There is always a way forward.
Pete Yorn sings a version of New York City Serenade. I started to learn it in Texas, and found the lady who brings down walls. I drank whiskey and my fingers itched. The e string sweats and expands faster than the b.
And sometimes I would sit in the lawn and watch the oranges disappear like the sun.
I coughed up blood once or twice trying to recall a name. I can remember the letters, just not how to pronounce them. [cross-cutting in a dream sequence] The actress helped some with the vowels, but I would roll over in my sleep and elongate them.
Plastic bottles and crumbs and wrappers accumulate on long drives. Even those taken to the ocean.
And men develop rough hands and can stand firm anywhere, unless they are on the land. I wonder would I continue wobbling long should I find myself on solid footing again.
The signs on the highway show the distance we are driving away from Sendai. 193 km. We are driving towards distance, nothing else. 200 km.
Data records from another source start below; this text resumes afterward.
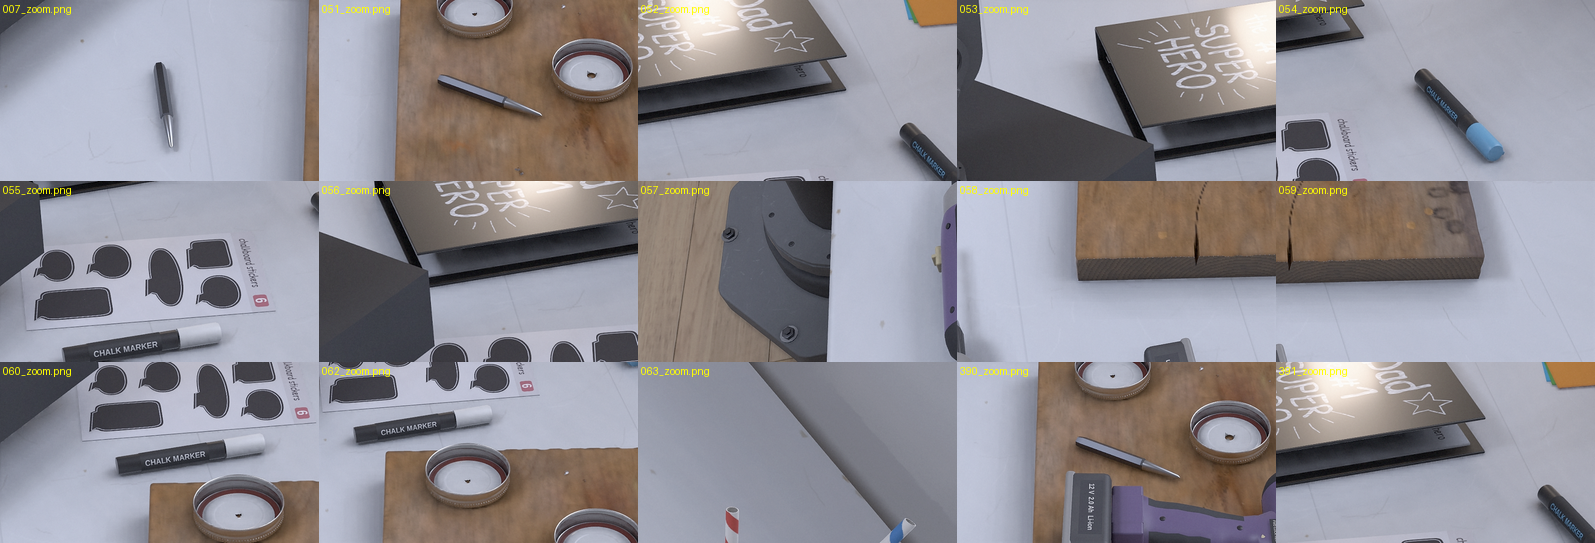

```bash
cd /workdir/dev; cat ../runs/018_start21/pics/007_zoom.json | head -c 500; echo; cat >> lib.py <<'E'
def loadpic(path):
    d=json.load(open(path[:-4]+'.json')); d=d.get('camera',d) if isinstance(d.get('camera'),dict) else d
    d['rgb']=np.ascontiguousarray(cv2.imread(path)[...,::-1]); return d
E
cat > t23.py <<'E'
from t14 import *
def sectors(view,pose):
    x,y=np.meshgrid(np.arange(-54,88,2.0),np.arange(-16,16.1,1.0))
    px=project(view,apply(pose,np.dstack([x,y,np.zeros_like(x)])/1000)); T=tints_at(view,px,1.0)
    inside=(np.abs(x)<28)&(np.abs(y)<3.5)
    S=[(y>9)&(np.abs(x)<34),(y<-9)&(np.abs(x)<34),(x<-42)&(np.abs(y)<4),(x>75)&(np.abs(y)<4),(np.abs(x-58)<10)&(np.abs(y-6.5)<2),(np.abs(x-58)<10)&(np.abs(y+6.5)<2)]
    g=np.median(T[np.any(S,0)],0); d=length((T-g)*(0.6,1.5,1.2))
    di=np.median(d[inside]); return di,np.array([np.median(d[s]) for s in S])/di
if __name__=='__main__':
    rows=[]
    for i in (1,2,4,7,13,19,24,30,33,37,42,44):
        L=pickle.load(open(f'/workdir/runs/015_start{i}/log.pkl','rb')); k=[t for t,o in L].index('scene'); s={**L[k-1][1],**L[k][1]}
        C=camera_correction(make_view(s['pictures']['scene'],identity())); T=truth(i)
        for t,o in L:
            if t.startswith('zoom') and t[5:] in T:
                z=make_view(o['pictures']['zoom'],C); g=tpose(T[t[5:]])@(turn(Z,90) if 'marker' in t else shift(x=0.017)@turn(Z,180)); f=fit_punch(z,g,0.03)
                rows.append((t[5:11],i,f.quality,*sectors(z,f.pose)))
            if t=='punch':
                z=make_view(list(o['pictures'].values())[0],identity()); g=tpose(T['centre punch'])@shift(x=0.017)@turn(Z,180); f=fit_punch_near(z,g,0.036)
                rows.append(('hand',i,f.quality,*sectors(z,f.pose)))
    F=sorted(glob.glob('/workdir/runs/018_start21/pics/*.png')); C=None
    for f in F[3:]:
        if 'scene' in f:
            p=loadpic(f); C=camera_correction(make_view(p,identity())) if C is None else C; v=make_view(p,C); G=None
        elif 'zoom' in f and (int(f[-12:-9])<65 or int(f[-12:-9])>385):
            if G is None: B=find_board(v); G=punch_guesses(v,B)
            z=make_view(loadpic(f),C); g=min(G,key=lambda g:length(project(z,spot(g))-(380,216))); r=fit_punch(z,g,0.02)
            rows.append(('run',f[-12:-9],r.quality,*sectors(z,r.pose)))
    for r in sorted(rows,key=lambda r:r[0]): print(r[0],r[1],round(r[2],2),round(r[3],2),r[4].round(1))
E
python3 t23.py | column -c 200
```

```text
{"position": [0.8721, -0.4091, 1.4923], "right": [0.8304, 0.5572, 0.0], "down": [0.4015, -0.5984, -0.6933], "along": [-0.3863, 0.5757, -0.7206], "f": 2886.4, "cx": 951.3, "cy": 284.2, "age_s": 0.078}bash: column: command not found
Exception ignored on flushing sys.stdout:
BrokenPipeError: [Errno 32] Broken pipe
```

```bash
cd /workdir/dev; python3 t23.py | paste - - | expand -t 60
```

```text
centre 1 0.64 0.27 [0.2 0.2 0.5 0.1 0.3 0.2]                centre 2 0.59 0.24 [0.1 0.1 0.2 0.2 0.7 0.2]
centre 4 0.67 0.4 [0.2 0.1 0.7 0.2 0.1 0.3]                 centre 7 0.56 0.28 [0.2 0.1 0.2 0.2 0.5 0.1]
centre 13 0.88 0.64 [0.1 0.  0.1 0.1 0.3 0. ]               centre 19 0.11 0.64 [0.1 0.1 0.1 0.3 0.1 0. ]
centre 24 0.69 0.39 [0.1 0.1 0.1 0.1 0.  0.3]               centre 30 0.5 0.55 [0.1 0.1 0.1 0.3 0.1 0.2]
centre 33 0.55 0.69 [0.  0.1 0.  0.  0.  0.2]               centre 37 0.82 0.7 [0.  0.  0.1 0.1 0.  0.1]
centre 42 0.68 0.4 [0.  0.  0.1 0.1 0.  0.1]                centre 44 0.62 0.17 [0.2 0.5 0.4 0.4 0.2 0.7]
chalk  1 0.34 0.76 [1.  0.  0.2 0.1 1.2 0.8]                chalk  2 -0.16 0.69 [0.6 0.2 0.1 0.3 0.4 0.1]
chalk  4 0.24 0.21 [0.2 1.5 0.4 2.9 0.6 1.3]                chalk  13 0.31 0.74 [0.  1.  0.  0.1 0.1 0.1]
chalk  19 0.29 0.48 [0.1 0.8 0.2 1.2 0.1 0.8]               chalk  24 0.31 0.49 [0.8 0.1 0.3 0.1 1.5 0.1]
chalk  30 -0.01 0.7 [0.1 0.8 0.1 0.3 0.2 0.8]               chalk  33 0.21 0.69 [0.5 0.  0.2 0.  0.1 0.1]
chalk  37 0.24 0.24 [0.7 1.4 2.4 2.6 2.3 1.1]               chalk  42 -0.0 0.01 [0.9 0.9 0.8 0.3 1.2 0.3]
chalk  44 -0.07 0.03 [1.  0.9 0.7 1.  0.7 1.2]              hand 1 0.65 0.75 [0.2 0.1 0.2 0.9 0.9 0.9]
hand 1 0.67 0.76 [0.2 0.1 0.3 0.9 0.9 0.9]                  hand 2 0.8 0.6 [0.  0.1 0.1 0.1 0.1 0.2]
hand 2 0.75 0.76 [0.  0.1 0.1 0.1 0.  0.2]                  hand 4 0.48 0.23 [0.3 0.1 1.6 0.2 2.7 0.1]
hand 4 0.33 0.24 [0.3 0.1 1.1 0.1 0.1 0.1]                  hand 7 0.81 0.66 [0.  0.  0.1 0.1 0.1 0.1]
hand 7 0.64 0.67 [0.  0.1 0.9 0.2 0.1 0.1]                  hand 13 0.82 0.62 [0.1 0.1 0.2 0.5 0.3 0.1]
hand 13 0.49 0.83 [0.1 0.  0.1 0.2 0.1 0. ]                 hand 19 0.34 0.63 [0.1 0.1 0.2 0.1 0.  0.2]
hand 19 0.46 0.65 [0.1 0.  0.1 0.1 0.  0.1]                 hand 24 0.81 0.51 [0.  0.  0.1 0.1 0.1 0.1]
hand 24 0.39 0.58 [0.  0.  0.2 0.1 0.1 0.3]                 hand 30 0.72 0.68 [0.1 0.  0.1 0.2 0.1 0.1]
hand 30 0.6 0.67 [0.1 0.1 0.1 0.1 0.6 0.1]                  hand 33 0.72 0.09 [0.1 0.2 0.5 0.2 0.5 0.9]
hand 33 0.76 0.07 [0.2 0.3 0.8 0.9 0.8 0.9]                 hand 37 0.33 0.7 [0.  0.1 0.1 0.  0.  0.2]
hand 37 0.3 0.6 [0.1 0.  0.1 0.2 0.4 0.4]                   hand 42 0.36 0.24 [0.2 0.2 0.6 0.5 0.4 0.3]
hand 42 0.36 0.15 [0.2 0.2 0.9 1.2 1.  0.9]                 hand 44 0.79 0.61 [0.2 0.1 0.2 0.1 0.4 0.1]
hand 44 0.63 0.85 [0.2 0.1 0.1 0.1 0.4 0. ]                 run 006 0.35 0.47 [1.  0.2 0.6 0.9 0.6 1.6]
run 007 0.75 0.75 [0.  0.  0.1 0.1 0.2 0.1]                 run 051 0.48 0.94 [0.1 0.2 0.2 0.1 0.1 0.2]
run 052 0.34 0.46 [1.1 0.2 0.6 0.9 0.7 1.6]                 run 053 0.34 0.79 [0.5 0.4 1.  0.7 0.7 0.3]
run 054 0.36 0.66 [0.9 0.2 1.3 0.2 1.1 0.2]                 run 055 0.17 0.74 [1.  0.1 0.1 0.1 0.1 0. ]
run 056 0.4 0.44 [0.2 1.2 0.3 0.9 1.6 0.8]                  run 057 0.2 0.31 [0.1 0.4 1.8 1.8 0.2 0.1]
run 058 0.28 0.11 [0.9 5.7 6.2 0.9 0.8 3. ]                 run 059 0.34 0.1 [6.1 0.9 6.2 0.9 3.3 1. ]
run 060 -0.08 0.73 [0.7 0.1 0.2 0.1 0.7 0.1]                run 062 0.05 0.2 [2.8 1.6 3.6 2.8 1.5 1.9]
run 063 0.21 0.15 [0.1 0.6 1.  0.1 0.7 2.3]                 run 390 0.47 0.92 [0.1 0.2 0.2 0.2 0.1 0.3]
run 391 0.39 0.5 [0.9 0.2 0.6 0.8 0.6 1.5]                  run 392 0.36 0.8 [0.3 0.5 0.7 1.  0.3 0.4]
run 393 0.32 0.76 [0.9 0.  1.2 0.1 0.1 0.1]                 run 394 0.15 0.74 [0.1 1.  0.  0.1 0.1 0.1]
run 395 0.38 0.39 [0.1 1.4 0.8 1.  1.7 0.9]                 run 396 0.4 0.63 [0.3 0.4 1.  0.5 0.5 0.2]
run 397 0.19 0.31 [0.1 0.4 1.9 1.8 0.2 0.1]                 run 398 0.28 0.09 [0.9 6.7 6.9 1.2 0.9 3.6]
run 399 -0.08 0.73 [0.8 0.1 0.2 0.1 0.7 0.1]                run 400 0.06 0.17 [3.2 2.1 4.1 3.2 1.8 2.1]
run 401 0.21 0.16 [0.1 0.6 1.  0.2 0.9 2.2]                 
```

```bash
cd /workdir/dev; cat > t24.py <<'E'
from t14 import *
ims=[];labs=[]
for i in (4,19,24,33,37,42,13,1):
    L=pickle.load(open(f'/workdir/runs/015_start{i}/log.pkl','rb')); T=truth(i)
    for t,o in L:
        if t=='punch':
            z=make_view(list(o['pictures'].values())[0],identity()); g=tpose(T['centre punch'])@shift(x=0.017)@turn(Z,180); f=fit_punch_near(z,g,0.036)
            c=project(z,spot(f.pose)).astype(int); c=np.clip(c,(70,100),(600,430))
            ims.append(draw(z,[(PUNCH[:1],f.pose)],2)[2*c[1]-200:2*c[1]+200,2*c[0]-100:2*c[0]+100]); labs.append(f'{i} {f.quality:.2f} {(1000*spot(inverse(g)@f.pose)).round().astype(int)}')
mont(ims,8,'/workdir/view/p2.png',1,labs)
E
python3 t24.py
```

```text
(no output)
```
More.
The forests are disappearing like oranges, bundled in piles next to the rusted tin roofs that burn with salt and sun.
Someone is cutting down the trees, and I am tempted to snort in disgust. But I love to think what it might be like to sit with her near a fire, reading comfortable books in a comfortable voice until she falls asleep.
The less I look to the planets, the more I feel their gravity. And they reflect a scorching light that does not waver in the atmosphere.
Steadiness. It is a recurring thought today, along with conversations I should like to have back, we might summon a lawyer and renegotiate the past, have it notarized, and pretend to start again.
But if a lawyer knows things about love, they become cold. Quiet. Remote.
There is no soul in such revisions. What remains is a space between the necks of lovers, even as their faces are joined together.